The 100-Hour Gap: From Vibecoded Prototype to Working Product

The 100-Hour Gap: From Vibecoded Prototype to Working Product

Introduction to Vibecoding

Last month, I spent about 100 hours on vibecoding, and I’m pretty sure that people who say they “vibecoded an app in 30 minutes” are either building simple copies of existing projects, producing some buggy output, or just farming engagement.

However, I’m not an AI skeptic. Actually, quite the contrary. At my previous startup, we started using AI to code in late 2023, before it was even called ‘vibe coding’.

Vibecoding Experience

We used it for simple stuff, like putting new content into the app’s layout, and as the AI got better, we started shipping more complex features that way. Later, we moved on to Cursor and Claude Code, and that early AI embrace gave us an edge.

Meanwhile, I wanted to test these limits. Aside from vibecoding at Kiwi, I had some experience with “real” coding. I did a 100-day Python course, built JS weather apps, deployed some Cryptozombies smart contracts, and so on.

Choosing the Idea

I decided to build an SLC (Simple, Lovable, Complete) of something fun. Jason Cohen says SLCs are what MVPs were supposed to be. From a few ideas I had on the table, I picked Cryptosaurus. The app would be simple – you pick a dino, the app takes your pfp and creates a dino styled as your pfp.
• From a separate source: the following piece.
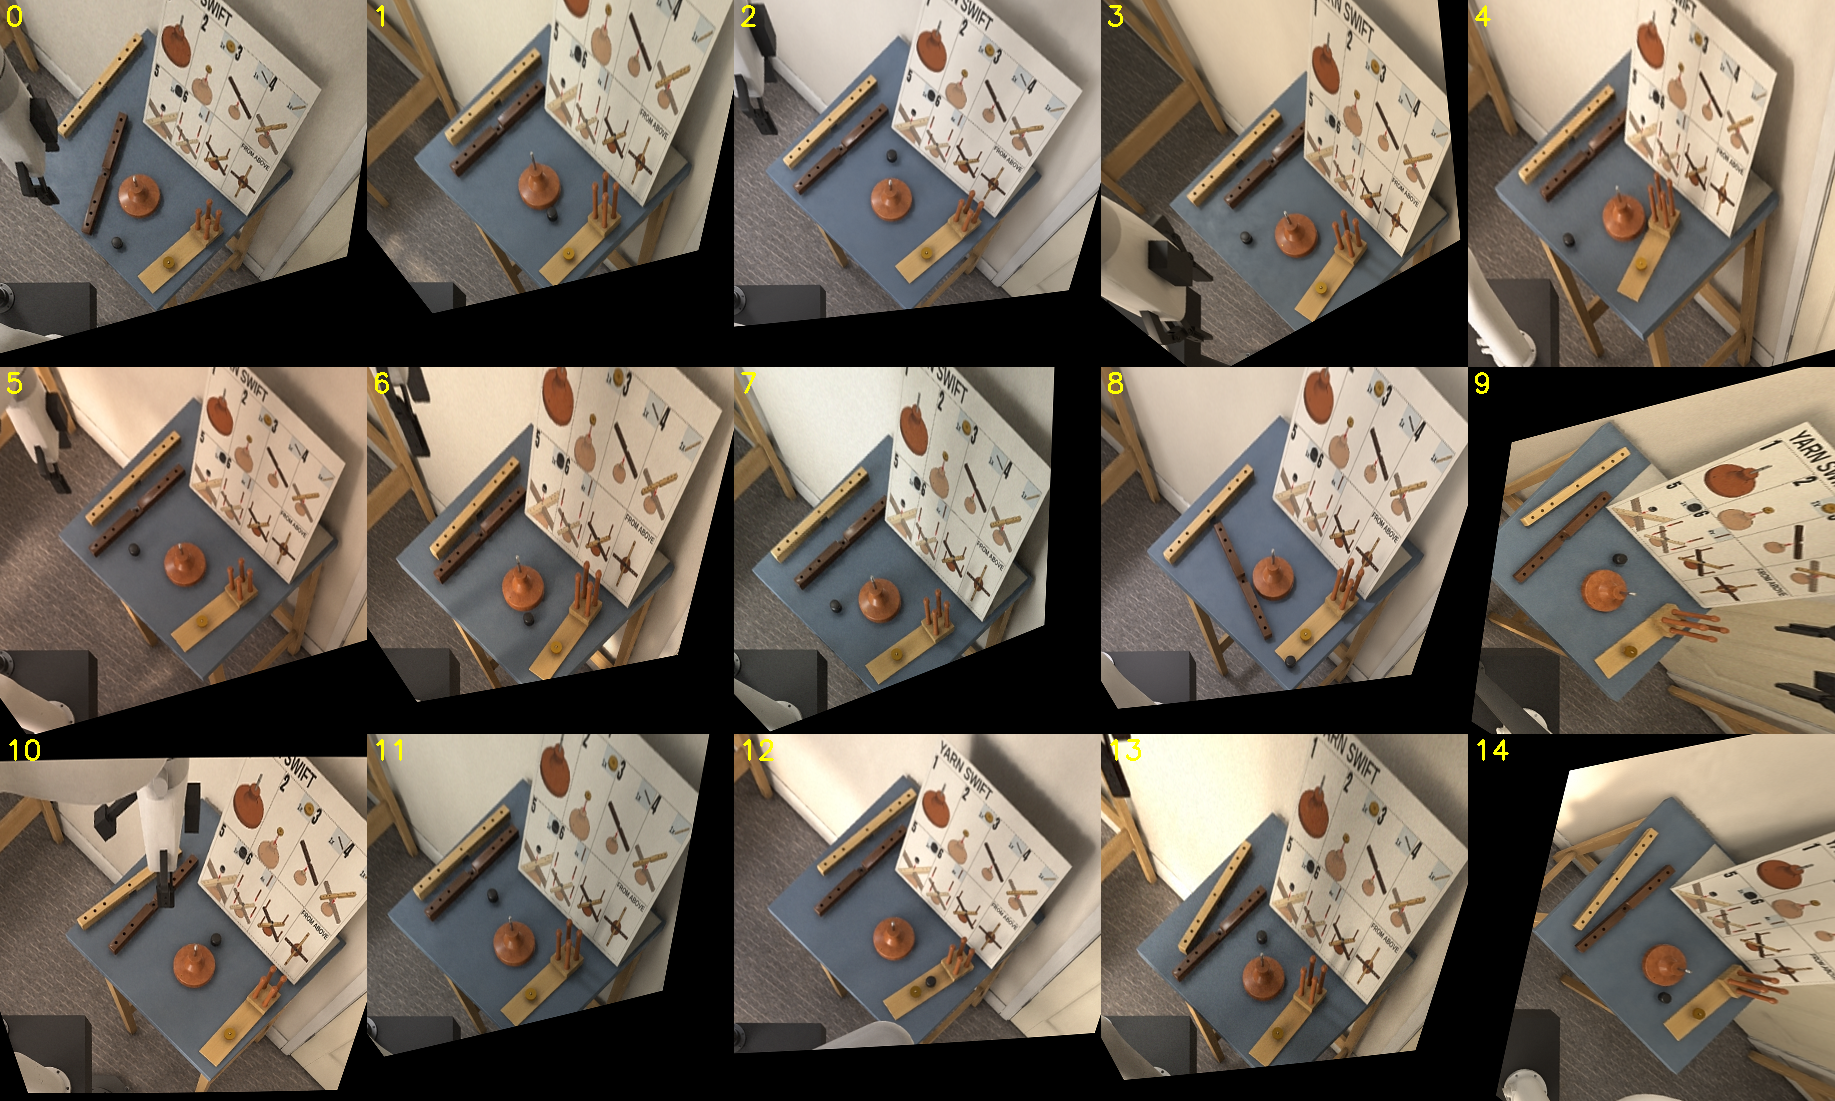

For example, I had the high-level vision in my head and I knew how to build things “by the book”. But I thought: “Okay, let’s embrace the hype and ‘just build’ like some Twitter influencers say”.

Working Prototype

I started by describing my idea to ChatGPT (5.2 Thinking Extended). We discussed it for a while, narrowed down the scope, and I was ready to start. I sent the scope to Opus 4.5, turned on the Plan Mode, and waited for the outcome.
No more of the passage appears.